金娘、銀娘一向少教,玉娘越是叫她們離得遠遠地,她們越是往郁秋原身邊湊。姐妹倆手挽手,挨着沙發邊兒坐了,扭捏作态地,各捧了一杯牛奶、一碟酥油餅放到郁秋原眼前。
嘴裏倒客氣,還勸:“難得來一回,就不肯吃喝麽?”
秋原委實不耐煩應付她們,“嚯”一下站起來,對桃玉娘說話也難免犯沖:“藥房的電話是多少,我親自打過去問。”說着,就往郁家裝電話的地方走。
玉娘為人尚算警醒,見郁秋原隐隐有發怒的征兆,也顧不得體面,拉起她兩個姐姐的手就往外攆。
金娘、銀娘還欲纏鬥,玉娘便快人一步拿話堵她們的嘴:“都老實點,別叫我說出好聽的來。”
金娘、銀娘兩姊妹也不知是投鼠忌器,還是做賊心虛,往房裏一躲,也就不敢像将才那樣搔首弄姿了。
等把姐姐們安置妥當,桃玉娘又進屋來給秋原賠不是,好話說了一籮筐。
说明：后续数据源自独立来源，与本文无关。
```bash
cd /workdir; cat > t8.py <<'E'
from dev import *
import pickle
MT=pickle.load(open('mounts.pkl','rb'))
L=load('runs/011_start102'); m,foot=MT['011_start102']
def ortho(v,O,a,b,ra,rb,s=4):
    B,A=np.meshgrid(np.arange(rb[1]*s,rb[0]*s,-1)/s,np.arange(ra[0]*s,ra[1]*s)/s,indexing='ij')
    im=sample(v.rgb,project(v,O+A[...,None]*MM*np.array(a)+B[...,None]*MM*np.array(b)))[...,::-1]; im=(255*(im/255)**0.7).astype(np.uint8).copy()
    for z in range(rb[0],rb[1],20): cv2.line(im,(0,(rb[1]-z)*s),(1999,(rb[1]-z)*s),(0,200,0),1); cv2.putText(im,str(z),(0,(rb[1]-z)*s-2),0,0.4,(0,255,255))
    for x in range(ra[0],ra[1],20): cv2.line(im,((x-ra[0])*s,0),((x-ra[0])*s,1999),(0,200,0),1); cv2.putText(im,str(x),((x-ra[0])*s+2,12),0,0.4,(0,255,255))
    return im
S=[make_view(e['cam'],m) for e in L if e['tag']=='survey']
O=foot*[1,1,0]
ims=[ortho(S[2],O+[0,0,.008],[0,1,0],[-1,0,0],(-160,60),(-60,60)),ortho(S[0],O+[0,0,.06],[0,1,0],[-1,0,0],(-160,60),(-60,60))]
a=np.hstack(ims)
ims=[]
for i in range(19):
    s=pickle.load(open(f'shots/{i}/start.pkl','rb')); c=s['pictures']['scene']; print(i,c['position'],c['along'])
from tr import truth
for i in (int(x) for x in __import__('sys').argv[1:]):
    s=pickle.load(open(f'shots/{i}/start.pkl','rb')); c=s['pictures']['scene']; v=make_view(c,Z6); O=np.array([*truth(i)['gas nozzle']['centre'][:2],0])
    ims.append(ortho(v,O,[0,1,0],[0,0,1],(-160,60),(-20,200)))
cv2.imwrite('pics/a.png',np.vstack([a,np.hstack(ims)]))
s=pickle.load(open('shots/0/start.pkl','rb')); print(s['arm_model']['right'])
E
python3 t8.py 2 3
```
秋原犯不着跟她過不去,只叫她別多想,又獨自在郁家的客室裏如坐針氈了好久。
差不多天要亮了,郁冬原才背着郁太太回家。
郁家兄弟倆對質半晚上,兩個姐姐具體是怎麽死的,卻終究未有定論。
郁秋原深更半夜趕過來,郁冬原也只有一句話講給他,說郁清梅和郁清蘭原來做過皮肉生意,這些事不知怎地傳到外面去了,街坊四鄰沒少背後議論,郁家兩姐妹受不住流言,以至于投河自盡。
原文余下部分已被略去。